This week has seen Nigel Farage defend a Nazi salute and a homophobic joke, and U-turn on another policy pledge
1. Nigel Farage defends Nazi salute and homophobic joke
Reform leader Nigel Farage has defended a Reform candidate standing in the Welsh Parliament elections in May after he was pictured performing a Nazi salute. Asked by a journalist if he would kick Corey Edwards, the candidate in question, out of Reform, he said: “No, he’s a human being”, and suggested he was being “silly and funny” by impersonating Basil Fawlty from Fawlty Towers.
Farage also swept to the defence of Scottish Reform leader Malcolm Offord over a homophobic joke about George Michael’s ashes being cooked in a curry. He excused the joke, saying that Offord made it in 2018 at a “rugby club boozy dinner”.
2. Reform MPs stage walkout from PMQs
Farage asked the prime minister a question about small boats at PMQs on Wednesday, claiming that he could be ‘trusted’ to “stop them from coming” but that Keir Starmer had failed to do so.
The PM’s response was: “Mr Speaker, this is from the man and the party that voted against giving law enforcement counter-terrorism style powers to tackle it.
“So he wants the grievance, he doesn’t want it sorted.”
Starmer then tore into Farage, pointing out that Reform had pledged to lower people’s taxes, but had instead increased council tax across all of 13 councils. The eight Reform MPs then stormed out of PMQs, with Farage later claiming that his reason for doing so was because Starmer had ‘ignored’ his question.
3. Temporary ban on crypto donations imposed in blow to Reform
Farage proudly declared that Reform would become the first political party to accept cryptocurrency donations at a bitcoin conference in Las Vegas last May. Reform is believed to have received its first crypto donation in October, but it has yet to declare any crypto donations to the Electoral Commission.
According to a report in the Observer, Reform UK has been converting cryptocurrency donations into cash before they reach the party’s accounts, thereby obscuring the original source of the funding.
In a major blow to Farage, crypto donations to political parties have now been temporarily banned with immediate effect following the publication of the Rycroft Review of foreign interference in politics.
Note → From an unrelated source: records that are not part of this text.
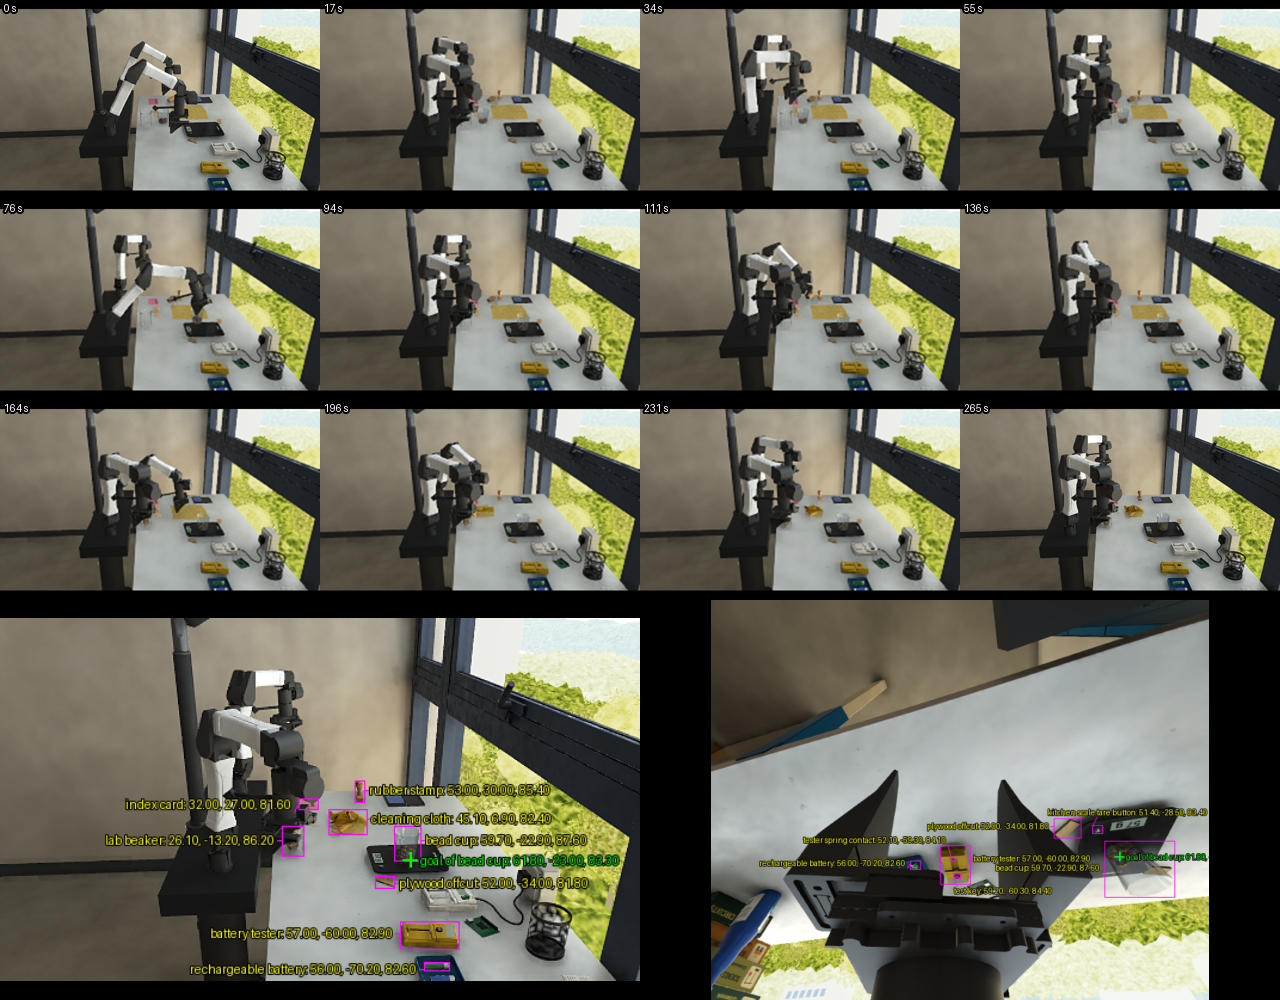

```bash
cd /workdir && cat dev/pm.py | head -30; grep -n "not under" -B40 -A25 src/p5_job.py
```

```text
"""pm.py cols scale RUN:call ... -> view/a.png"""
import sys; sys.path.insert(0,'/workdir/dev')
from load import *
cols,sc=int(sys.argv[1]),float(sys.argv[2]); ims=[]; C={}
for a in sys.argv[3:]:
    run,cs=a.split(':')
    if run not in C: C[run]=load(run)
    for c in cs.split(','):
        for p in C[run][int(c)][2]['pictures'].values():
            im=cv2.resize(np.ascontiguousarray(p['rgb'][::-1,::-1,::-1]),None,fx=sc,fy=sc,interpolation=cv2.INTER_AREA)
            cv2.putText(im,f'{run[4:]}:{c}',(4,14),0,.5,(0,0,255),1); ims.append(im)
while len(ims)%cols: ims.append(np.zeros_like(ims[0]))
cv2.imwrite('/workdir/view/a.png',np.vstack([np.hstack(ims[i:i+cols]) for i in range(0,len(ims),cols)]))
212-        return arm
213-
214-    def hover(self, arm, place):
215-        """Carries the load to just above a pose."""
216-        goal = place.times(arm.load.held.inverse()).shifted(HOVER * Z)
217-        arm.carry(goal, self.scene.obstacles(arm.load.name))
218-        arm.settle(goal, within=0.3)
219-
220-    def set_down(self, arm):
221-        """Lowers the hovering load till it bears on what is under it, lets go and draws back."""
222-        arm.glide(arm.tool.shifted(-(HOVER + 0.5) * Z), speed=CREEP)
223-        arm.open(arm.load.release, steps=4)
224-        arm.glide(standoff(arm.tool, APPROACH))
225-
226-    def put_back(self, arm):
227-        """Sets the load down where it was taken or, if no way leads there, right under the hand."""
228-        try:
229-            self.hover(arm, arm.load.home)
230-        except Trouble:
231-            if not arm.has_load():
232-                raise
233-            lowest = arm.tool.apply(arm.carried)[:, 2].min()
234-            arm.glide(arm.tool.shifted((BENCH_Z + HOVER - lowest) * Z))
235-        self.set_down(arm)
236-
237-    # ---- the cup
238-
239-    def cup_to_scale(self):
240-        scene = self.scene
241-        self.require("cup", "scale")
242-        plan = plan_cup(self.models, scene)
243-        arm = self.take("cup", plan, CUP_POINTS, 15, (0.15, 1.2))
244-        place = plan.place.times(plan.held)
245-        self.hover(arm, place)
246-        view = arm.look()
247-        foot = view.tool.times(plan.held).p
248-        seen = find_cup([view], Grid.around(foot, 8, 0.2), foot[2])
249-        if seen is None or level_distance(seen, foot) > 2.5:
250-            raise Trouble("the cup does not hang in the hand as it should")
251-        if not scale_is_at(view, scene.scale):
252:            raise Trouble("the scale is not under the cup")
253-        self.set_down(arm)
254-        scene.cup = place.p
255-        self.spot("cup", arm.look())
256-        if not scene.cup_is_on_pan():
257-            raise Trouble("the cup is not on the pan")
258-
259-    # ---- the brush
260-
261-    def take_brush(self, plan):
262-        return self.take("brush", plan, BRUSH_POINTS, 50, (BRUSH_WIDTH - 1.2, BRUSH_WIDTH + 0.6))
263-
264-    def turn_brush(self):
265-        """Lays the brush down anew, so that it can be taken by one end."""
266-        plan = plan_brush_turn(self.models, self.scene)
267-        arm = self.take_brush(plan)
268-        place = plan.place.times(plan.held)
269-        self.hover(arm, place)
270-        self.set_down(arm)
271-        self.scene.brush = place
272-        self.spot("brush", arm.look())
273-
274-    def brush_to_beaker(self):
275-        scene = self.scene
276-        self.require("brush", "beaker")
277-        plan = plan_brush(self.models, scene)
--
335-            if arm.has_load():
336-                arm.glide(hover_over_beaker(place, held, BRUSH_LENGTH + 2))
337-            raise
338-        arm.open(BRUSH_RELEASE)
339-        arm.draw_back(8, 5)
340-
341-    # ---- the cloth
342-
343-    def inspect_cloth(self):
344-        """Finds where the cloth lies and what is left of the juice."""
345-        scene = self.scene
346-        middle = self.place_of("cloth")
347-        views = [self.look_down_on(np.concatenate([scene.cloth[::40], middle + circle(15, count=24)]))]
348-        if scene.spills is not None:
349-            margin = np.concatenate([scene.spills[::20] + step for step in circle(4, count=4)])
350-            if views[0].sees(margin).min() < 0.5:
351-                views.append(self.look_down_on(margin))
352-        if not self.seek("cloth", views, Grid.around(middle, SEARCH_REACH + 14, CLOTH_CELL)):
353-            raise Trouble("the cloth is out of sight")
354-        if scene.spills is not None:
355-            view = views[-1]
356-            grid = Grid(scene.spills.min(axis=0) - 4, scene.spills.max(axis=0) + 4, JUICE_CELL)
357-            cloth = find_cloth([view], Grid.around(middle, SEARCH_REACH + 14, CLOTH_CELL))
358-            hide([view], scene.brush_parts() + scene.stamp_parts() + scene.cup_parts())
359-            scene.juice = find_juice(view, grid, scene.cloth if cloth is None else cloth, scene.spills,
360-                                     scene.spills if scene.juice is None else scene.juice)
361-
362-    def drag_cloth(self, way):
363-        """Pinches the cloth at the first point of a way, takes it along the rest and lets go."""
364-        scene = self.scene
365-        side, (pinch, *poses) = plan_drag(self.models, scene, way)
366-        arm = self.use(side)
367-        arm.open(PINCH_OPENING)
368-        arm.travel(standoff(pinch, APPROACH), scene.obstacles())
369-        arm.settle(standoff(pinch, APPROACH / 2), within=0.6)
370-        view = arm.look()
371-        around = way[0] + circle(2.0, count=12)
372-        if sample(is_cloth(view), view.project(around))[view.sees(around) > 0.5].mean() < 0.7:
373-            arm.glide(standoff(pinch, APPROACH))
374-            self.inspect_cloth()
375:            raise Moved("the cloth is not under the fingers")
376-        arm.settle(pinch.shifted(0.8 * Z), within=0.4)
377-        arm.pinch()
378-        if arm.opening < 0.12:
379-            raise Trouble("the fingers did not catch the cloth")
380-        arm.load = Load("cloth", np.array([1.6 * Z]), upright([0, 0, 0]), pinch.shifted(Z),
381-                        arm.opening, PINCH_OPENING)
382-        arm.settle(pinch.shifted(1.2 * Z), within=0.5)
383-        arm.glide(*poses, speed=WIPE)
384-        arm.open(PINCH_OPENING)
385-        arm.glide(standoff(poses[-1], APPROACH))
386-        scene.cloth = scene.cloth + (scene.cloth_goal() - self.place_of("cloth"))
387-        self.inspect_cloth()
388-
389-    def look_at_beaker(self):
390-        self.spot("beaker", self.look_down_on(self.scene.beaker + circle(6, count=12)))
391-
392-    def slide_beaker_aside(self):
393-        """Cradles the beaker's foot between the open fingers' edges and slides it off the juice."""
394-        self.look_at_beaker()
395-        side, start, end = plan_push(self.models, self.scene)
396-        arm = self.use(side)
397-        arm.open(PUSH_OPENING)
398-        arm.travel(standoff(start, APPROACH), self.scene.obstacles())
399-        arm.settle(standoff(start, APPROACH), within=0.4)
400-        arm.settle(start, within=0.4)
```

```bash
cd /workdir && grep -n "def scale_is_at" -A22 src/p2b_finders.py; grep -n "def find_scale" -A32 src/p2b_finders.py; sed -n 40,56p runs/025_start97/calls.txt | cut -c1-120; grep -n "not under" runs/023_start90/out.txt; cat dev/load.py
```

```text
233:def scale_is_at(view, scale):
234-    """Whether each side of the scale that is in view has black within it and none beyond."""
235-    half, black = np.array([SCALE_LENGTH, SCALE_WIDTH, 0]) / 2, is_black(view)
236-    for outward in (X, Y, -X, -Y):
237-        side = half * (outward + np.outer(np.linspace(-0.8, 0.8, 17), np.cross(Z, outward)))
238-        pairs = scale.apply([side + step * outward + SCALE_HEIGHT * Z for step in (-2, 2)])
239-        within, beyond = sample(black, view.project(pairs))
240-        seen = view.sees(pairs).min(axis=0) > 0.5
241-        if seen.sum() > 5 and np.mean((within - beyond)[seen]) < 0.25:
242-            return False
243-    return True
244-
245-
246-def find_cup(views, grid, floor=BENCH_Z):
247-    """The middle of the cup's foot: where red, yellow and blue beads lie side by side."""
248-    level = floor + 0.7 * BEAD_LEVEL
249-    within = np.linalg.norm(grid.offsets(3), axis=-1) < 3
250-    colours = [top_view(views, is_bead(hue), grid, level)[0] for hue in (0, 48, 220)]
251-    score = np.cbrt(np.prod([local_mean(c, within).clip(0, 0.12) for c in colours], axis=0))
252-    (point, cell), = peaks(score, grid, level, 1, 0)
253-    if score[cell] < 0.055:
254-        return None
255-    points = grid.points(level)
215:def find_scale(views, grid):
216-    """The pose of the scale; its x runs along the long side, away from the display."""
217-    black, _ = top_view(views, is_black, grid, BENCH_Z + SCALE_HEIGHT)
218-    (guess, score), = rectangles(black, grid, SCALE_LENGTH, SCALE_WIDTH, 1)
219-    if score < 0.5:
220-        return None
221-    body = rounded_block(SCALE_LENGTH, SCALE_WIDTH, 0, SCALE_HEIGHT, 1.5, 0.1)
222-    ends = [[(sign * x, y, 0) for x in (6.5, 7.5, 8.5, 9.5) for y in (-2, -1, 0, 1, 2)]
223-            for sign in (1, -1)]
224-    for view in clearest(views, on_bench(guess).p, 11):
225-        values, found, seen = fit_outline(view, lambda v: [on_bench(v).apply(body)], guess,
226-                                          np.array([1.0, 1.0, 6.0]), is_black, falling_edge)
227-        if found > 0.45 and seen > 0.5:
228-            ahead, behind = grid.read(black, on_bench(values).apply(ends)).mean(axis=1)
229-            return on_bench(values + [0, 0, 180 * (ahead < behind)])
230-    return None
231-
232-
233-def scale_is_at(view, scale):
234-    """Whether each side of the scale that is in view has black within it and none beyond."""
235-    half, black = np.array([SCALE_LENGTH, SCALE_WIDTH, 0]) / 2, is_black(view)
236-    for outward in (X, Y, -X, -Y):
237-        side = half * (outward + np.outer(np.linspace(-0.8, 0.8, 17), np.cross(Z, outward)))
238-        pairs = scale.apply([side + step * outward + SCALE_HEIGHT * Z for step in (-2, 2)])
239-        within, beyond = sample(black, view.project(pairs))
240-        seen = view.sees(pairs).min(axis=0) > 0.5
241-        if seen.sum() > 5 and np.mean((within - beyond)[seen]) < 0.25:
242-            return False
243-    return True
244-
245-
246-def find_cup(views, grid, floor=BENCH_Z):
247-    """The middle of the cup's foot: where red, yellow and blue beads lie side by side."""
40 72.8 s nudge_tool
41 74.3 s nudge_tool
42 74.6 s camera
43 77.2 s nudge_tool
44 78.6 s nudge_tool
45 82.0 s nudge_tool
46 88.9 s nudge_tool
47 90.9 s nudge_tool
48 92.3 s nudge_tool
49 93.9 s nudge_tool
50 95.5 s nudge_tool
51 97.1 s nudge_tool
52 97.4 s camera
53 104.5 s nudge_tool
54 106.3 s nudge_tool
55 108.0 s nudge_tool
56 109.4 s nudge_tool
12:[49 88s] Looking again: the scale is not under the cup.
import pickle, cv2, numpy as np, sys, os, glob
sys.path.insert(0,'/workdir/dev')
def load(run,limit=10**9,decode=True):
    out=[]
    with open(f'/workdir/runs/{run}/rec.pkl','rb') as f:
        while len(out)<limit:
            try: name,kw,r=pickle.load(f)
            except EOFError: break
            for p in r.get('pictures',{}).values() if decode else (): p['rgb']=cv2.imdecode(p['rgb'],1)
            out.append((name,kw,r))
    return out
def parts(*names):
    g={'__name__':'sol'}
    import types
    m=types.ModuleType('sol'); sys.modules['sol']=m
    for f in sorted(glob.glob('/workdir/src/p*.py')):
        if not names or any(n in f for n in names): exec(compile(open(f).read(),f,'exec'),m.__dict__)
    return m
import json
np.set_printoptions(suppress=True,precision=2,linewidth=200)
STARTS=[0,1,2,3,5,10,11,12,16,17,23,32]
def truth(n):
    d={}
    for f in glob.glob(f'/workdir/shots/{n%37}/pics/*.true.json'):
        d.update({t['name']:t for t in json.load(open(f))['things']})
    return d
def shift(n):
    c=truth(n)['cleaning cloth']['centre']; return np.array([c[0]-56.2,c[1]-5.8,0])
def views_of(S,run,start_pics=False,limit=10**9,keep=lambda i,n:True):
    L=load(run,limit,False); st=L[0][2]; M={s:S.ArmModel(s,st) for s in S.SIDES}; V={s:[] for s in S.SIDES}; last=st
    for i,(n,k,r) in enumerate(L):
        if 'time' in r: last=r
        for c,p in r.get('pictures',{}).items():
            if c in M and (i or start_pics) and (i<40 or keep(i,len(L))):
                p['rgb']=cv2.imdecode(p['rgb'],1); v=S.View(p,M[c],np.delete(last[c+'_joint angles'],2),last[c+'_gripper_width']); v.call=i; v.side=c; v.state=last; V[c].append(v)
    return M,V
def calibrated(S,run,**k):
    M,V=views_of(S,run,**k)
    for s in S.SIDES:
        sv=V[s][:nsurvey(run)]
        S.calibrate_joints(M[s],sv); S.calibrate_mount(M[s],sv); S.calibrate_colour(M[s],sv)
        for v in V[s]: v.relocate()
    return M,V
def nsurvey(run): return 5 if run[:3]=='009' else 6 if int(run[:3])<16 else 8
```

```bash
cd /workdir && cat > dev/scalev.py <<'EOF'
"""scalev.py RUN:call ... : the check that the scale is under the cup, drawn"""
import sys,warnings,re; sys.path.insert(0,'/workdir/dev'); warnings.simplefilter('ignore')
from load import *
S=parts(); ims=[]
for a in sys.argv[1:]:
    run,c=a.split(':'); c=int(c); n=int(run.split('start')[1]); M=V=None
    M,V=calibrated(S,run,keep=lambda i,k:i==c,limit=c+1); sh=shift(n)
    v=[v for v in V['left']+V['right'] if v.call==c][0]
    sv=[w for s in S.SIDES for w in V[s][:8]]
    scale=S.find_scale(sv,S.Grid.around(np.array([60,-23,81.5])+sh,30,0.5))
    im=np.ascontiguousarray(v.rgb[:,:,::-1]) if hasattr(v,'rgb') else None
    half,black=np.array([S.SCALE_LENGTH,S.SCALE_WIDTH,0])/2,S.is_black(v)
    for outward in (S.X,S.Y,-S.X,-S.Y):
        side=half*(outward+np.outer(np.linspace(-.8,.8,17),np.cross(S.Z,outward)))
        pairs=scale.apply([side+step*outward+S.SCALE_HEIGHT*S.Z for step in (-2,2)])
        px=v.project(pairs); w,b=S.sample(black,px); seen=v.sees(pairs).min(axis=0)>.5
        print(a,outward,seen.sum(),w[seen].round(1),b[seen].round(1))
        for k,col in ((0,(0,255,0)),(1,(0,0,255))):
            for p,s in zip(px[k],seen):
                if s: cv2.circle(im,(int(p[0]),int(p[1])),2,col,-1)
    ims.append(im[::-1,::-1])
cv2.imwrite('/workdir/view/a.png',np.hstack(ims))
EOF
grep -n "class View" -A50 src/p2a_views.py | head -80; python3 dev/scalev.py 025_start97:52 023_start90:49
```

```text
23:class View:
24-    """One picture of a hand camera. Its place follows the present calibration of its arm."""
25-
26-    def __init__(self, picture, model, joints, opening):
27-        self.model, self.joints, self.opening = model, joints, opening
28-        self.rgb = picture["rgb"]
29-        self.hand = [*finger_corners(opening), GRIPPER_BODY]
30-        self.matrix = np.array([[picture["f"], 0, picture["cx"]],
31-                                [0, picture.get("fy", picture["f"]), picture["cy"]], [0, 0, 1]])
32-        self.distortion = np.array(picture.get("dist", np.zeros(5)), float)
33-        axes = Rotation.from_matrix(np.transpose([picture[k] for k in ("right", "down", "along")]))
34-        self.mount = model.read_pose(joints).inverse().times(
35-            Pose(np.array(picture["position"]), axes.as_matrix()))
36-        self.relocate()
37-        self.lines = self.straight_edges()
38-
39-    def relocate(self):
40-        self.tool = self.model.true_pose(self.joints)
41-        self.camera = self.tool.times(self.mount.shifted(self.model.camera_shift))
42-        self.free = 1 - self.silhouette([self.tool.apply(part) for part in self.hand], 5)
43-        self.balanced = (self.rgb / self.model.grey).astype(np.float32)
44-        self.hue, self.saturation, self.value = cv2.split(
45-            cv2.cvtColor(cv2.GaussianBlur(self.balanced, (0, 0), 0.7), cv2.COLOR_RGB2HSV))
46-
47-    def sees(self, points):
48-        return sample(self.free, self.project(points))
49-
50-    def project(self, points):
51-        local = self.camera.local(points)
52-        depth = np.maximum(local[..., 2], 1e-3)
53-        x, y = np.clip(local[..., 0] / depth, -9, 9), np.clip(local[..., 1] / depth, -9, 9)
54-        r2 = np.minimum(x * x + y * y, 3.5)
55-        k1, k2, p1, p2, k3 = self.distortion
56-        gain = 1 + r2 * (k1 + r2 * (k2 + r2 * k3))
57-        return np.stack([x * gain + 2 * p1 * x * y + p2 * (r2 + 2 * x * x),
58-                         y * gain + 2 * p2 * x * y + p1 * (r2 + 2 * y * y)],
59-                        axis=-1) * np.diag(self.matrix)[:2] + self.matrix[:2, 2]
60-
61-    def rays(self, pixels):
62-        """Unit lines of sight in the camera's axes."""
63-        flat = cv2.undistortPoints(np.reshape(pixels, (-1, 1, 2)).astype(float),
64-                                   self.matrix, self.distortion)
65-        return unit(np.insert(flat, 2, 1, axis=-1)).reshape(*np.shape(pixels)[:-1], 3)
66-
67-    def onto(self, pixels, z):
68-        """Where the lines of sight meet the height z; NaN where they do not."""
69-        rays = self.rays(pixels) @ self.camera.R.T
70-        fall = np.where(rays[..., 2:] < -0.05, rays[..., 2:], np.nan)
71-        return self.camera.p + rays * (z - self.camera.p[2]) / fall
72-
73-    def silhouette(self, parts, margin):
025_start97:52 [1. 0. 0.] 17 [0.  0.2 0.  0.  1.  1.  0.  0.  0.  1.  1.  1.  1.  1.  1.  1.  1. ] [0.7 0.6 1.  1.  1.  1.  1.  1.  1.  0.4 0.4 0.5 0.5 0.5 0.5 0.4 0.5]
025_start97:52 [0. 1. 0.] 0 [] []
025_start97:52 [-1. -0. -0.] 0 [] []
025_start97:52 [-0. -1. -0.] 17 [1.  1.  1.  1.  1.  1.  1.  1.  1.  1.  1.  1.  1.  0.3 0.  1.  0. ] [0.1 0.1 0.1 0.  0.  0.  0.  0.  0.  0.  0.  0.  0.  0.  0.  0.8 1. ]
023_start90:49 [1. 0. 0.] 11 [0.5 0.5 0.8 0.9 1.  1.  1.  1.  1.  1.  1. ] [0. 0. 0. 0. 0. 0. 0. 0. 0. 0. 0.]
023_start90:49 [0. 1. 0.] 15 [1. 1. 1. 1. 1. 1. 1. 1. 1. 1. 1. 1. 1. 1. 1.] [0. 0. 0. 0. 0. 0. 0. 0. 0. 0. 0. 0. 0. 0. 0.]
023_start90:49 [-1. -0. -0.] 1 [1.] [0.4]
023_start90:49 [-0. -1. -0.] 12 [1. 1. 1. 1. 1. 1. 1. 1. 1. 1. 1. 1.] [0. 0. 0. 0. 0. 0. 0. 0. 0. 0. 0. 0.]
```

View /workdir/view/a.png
4. Reform U-turns on nationalisation pledge
Reform has made a number of U-turns. It pledged to remove the two-child benefit limit, but then backtracked and said it would fully reinstate it. It abandoned its promise to cut council tax. It dropped a pledge to cut taxes by £90 billion. Farage has now said that a Reform government would not nationalise water and energy companies, in the party’s latest policy U-turn.
Just last summer, Farage said he was determined to bring half of the water industry back into public ownership, as it would cost “a lot less” money. Now, Reform has dropped the policy citing the UK’s economic difficulties.
5. Farage says council tax ‘has to go up’
Reform UK plastered their leaflets with promises to ‘cut your taxes’ in the run-up to the local elections last year, yet Farage has now conceded that council tax “has to rise” as councils are in “massive debt”. Not only that, but Farage continues to distance himself from Reform’s council leaflets, and claims that the party did not pledge to cut council tax, despite their leaflets saying otherwise.